Let me call the “theoretical S-B temperature” the temperature that an evenly heated stationary blackbody planet in outer space would have for a given level of incoming radiation in W/m2. It is “theoretical”, because a real, revolving airless planet getting heated by a sun with the same average radiation will be cooler than that theoretical S-B temperature. We might imagine that there are thousands of mini-suns in a sphere around the planet, so the surface heating is perfectly even.
Figure 1. Planet lit by multiple suns. Image Source.
On average day and night over the planetary surface, the Earth receives about 240 W/m2 of energy from the sun. The theoretical S-B temperature for this amount of radiation (if it were evenly distributed) is about -18°C, well below freezing. But instead of being frozen, the planet is at about +14°C or so. That’s about thirty degrees above the theoretical S-B temperature. So why isn’t the planet a block of ice?
Let me take a short detour on the way to answering that question in order to introduce the concept of the “elevator speech” to those unfamiliar with the idea.
The “elevator speech” is simply a distillation of an idea down to its very basics. It is how I would explain my idea to you if I only had the length of an elevator ride to explain it. As such it has two extremely important functions:
1. It forces me to clarify my own ideas on whatever I’m discussing. I can’t get into handwaving and hyperbole, I can’t be unclear about what I’m claiming, if I only have a few sentences to work with.
2. It allows me to clearly communicate those ideas to others.
In recent discussions on the subject, I have been asking for that kind of “elevator speech” distillation of Jelbring’s or Nikolov’s ideas, so that a) I can see if whoever is explaining the theory really understands what they are saying and, if so, then b) so that I can gain an understanding of the ideas of Jelbring or Nikolov to see if I am missing something important.
Let me give you an example to show what I mean. Here’s an elevator speech about the greenhouse effect:
The poorly-named “greenhouse effect” works as follows:
• The surface of the earth emits energy in the form of thermal longwave radiation.
• Some of that energy is absorbed by greenhouse gases (GHGs) in the atmosphere.
• In turn, some of that absorbed energy is radiated by the atmosphere back to the surface.
• As a result of absorbing that energy from the atmosphere, the surface is warmer than it would be in the absence of the GHGs.
OK, that’s my elevator speech about why the Earth is not a block of ice. Note that it is not just saying what is happening. It is saying how it is happening as well.

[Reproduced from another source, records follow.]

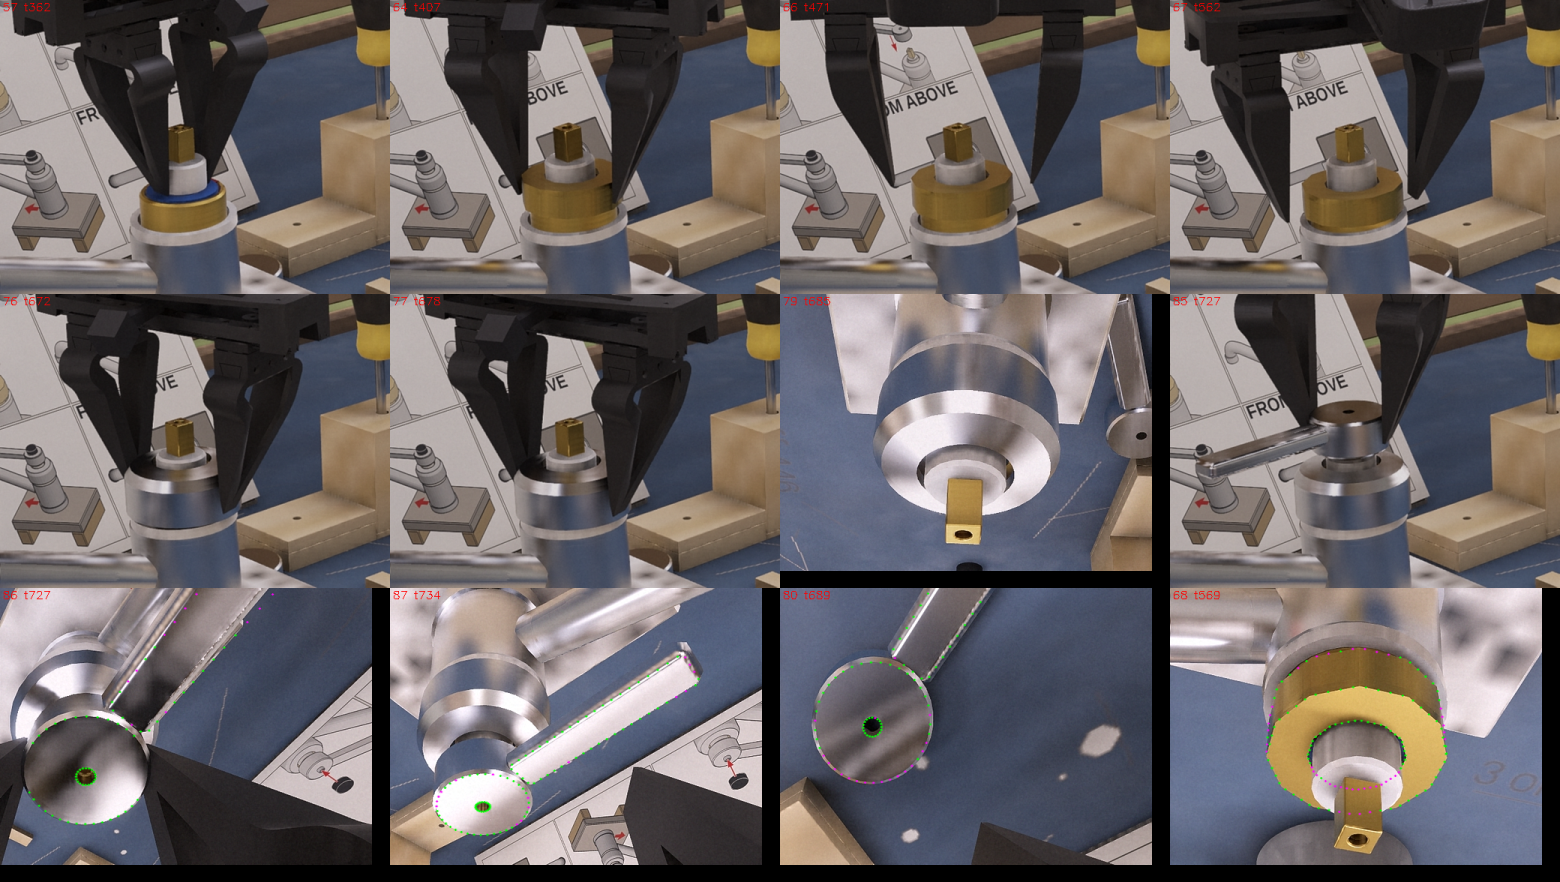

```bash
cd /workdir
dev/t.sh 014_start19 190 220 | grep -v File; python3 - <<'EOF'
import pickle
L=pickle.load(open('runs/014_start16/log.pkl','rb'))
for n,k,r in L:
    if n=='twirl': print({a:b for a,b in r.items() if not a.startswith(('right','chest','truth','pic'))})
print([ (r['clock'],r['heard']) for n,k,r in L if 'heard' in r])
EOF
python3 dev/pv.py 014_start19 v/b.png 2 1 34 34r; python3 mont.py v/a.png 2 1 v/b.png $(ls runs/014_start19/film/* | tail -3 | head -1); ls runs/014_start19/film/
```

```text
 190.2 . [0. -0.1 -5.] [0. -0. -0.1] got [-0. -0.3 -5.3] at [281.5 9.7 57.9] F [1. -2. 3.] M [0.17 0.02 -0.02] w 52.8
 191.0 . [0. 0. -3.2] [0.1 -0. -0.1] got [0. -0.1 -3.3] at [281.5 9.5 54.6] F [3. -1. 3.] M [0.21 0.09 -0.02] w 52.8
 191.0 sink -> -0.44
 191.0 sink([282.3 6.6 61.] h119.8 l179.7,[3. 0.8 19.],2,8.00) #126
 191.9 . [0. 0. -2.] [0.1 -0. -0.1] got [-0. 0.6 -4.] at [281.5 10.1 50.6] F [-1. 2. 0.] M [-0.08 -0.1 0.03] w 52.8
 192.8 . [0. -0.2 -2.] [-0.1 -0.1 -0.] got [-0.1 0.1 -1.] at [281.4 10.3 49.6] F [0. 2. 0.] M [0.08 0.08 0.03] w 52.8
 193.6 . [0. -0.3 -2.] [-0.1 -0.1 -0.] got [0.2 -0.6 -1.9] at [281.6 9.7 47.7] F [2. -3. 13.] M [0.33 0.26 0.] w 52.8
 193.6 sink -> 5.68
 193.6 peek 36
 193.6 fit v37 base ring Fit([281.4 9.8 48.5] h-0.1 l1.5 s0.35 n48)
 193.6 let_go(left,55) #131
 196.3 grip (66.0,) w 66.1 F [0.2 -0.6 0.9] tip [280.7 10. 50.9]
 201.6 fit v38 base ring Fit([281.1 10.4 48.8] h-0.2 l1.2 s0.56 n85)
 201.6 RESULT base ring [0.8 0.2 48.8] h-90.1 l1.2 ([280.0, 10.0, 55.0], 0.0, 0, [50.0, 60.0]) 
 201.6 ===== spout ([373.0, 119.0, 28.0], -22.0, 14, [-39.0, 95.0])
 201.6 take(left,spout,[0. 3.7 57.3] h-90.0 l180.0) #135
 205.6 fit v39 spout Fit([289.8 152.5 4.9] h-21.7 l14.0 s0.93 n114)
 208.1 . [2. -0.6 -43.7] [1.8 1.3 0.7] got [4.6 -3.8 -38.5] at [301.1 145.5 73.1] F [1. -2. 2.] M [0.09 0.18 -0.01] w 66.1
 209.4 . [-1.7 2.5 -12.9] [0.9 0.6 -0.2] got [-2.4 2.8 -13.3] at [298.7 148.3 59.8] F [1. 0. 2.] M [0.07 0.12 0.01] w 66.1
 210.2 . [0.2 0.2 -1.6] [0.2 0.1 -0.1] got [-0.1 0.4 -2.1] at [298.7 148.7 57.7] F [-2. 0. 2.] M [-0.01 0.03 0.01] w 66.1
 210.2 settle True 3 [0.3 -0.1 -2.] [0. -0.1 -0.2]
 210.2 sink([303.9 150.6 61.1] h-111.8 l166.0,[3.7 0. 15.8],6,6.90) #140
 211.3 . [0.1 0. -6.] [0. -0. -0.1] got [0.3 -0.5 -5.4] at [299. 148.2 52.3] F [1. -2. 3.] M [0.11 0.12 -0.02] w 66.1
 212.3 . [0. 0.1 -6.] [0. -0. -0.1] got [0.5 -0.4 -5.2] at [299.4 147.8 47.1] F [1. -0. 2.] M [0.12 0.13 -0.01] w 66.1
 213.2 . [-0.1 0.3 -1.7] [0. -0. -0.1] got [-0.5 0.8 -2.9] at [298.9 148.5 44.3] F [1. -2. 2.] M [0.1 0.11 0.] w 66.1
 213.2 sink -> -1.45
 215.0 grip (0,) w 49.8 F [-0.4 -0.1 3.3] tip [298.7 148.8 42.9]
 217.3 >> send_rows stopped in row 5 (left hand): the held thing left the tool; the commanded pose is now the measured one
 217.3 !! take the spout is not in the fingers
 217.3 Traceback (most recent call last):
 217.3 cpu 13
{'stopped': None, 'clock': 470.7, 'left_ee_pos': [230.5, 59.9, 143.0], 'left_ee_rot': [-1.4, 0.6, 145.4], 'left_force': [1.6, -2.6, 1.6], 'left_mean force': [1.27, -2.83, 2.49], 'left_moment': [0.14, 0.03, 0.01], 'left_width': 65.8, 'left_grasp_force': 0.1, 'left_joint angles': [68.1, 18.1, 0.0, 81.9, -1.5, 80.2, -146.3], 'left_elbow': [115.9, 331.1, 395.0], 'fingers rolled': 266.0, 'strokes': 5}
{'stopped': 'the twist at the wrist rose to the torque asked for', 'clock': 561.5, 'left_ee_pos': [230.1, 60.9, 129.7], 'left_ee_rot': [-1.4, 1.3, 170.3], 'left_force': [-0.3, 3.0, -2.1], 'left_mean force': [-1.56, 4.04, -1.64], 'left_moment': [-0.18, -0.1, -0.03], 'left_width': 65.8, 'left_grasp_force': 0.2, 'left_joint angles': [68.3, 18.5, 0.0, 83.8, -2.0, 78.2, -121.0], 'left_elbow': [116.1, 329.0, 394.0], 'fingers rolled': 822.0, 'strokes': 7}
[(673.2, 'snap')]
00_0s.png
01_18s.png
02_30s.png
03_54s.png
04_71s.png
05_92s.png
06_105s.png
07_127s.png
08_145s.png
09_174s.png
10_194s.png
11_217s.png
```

I have asked, over and over, on various threads, for people who understand either the N&Z theory or the Jelbring theory, to give me the equivalent elevator speech regarding either or both of those theories. I have gotten nothing scientific so far. Oh, there’s the usual handwaving, vague claims of things like ‘the extra heat at the surface, is just borrowed by the work due to gravity, from the higher up regions of the atmosphere‘ with no mechanism for the “borrowing”, that kind of empty statement. But nothing with any meat, nothing with any substance, nothing with any explanatory value or scientific content.
So to begin with, let me renew my call for the elevator speech on either theory. Both of them make my head hurt, I can’t really follow their vague descriptions. So … is anyone who understands either theory willing to step forward and explain it in four or five sentences?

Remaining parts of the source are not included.